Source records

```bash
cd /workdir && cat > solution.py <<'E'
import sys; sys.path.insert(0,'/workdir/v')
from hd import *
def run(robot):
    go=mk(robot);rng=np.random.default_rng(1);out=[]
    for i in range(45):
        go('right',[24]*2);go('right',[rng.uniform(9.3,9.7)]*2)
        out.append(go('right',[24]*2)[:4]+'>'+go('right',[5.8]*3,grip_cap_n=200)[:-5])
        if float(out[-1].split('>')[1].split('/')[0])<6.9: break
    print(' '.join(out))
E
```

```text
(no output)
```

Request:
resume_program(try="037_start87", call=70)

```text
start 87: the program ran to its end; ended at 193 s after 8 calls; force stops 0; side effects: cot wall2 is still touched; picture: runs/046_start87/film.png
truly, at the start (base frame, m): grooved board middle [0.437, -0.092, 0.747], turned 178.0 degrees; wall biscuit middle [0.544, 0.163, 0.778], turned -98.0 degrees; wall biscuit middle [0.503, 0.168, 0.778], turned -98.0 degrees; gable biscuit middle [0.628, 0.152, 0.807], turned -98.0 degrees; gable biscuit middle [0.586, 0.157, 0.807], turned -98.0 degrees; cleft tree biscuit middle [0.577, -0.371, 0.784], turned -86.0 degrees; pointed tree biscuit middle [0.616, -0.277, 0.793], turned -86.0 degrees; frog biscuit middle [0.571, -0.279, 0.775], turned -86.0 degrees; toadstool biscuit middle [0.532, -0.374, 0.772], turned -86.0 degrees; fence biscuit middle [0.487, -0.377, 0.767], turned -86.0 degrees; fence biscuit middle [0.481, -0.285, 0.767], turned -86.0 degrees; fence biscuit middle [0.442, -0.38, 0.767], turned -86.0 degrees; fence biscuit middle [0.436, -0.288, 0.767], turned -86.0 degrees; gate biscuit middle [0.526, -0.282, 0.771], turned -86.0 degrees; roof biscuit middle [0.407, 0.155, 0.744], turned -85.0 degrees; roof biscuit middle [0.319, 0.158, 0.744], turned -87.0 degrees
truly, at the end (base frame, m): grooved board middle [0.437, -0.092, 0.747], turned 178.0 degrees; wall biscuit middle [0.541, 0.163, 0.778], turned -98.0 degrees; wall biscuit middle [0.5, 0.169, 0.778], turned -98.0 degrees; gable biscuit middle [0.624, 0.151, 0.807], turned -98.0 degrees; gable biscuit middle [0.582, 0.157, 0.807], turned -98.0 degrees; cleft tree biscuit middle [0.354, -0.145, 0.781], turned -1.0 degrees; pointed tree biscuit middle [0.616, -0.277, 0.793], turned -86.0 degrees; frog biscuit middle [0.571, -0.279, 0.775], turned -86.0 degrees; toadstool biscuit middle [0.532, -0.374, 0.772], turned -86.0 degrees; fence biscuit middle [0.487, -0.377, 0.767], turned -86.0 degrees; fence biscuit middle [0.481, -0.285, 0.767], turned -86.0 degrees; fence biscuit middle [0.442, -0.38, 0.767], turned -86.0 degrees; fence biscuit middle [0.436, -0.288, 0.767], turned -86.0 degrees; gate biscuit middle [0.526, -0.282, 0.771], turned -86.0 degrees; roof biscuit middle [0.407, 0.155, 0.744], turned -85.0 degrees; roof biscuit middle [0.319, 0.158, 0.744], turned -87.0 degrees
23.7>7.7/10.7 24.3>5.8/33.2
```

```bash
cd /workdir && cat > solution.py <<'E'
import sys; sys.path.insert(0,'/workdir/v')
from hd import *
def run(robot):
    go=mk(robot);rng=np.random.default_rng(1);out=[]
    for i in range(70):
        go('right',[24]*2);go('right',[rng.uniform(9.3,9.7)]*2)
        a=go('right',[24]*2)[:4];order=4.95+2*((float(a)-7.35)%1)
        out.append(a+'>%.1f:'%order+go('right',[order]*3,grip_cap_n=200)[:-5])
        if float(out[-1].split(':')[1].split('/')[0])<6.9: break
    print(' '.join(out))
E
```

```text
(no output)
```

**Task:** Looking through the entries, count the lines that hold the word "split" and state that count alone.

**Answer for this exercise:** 2